My Learnings: #47
Jeff Booth, the insightful entrepreneur, author, podcaster, and Bitcoin advocate, poses a profound question: "Why is the base layer theft, and how does printing money solve anything?" Grappling with it unveils uncomfortable truths about our monetary system.
At its core, governments like the US target 2% inflation (often tolerating 3%), explicitly aiming to erode 2% of currency holders' purchasing power annually—a sanctioned form of theft. Why accept this? It stems from dilemmas like Triffin's: as issuer of the world's reserve currency, the US must print more to satisfy global demand, devaluing the dollar and subtly siphoning value from savers. Historically mild, this "hidden tax" has ballooned with mounting debt, entitlement programs, wars, and crises like COVID, exposing its pain and prompting scrutiny.
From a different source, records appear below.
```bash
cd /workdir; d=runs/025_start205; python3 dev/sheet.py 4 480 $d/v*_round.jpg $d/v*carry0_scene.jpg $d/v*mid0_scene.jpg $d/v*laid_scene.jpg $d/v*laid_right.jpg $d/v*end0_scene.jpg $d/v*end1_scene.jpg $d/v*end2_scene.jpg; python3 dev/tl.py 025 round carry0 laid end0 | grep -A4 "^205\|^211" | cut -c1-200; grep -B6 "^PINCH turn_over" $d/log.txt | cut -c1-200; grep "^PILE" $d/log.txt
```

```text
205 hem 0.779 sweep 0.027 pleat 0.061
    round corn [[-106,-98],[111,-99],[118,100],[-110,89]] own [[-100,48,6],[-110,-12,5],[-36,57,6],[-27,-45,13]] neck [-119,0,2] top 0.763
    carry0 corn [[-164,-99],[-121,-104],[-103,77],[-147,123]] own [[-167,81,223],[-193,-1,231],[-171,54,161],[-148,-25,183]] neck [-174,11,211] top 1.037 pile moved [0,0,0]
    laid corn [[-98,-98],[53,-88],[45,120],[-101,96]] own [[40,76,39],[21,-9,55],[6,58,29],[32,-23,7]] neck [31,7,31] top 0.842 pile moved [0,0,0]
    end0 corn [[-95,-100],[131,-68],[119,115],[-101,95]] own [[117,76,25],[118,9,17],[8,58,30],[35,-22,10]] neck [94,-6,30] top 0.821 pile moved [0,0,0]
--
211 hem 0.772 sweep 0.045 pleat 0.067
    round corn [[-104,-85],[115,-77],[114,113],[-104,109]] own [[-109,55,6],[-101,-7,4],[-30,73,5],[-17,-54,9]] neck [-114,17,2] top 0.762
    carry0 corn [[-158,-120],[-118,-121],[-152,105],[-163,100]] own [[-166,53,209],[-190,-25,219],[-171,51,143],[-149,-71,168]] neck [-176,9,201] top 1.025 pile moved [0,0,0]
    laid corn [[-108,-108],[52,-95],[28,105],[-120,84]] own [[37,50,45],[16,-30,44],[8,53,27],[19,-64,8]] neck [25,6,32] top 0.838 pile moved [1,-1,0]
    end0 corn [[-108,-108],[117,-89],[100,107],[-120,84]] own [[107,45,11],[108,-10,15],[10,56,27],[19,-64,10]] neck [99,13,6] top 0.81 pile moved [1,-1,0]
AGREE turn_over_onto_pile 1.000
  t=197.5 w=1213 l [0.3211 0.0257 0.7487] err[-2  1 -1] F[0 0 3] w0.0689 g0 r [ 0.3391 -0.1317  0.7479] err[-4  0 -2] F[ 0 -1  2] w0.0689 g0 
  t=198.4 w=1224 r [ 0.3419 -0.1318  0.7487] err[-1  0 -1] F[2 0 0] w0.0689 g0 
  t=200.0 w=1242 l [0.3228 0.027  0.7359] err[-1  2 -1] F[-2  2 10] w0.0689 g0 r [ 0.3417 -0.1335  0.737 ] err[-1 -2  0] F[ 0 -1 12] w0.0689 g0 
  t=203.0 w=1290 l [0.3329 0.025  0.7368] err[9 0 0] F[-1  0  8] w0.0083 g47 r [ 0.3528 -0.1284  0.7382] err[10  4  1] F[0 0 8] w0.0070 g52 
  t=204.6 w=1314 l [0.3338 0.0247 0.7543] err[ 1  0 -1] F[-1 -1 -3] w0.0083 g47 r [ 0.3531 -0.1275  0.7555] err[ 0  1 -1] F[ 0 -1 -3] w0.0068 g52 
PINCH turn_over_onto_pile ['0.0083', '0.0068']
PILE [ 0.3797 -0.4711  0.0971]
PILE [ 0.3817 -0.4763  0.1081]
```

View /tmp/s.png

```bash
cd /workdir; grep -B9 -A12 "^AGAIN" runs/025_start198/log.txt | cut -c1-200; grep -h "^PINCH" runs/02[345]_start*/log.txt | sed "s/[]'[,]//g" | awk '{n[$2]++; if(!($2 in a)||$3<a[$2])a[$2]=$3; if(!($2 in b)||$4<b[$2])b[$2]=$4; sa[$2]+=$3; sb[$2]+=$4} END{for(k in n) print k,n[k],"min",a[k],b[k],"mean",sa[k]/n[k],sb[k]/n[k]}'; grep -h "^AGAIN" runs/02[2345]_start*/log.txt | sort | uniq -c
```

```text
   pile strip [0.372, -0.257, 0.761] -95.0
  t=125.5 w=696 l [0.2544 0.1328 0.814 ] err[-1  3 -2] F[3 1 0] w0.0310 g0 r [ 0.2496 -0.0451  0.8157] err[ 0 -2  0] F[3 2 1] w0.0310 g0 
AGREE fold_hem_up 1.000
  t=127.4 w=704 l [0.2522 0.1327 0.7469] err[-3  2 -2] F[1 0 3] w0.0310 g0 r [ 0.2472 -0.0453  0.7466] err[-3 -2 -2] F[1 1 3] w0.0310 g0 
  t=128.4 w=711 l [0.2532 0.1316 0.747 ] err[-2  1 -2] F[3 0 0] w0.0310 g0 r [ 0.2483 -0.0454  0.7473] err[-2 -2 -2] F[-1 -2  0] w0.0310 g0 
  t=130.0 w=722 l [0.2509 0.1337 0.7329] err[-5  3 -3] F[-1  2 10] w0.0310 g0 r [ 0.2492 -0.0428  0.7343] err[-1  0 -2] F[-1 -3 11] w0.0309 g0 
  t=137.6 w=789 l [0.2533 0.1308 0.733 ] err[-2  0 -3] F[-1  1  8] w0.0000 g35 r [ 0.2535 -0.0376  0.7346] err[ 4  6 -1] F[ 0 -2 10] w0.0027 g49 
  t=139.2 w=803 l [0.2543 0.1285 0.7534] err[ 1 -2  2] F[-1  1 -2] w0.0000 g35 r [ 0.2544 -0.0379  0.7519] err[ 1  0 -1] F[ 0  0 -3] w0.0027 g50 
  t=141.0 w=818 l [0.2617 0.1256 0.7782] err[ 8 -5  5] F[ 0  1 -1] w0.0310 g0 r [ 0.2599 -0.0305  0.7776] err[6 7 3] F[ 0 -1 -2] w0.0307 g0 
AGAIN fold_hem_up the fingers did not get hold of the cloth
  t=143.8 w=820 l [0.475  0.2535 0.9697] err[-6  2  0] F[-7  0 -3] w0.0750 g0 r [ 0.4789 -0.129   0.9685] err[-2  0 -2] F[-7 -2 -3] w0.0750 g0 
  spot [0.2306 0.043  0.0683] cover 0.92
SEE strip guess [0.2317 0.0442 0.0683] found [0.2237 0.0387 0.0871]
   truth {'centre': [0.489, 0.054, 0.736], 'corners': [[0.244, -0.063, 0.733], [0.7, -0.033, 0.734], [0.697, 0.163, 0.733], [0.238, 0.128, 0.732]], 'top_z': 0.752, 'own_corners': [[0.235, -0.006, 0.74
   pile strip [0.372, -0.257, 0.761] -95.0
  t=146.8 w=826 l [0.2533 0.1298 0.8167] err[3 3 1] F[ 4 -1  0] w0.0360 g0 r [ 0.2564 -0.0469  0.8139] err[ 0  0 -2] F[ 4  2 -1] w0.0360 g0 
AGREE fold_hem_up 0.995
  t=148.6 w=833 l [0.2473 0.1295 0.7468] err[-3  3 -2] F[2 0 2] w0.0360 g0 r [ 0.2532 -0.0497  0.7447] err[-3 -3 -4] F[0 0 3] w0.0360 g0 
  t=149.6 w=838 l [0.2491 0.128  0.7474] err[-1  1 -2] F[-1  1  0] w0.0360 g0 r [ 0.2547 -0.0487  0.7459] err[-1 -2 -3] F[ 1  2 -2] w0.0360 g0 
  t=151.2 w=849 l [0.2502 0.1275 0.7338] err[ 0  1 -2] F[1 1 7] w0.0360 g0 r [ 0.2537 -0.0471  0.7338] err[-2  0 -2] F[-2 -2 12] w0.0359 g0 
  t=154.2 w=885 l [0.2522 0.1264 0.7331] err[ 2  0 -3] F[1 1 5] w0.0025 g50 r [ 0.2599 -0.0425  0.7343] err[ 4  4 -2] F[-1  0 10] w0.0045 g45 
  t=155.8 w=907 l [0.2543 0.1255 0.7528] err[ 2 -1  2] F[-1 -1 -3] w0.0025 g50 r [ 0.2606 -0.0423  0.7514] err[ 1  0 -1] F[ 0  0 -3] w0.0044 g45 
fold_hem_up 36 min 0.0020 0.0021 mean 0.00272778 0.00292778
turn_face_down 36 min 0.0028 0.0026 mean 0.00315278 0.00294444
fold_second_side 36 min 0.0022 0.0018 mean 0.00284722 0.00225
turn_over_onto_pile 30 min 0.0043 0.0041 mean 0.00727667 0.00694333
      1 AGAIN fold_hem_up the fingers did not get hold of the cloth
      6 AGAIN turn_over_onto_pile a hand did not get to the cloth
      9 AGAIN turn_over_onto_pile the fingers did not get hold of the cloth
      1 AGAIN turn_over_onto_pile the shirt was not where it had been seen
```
The second part is equally incisive: Printing money solves nothing sustainably. It may fund strategic asset grabs (swapping paper for resources), but ethically dubious and short-lived—as seen in waning demand for US Treasuries, with alternatives like gold gaining favor. To "solve" poverty? It merely inflates assets, enriching the wealthy while devaluing wages and savings, widening inequality. Always challenge calls for more fiat: true solutions demand addressing root causes, not perpetuating theft through debasement.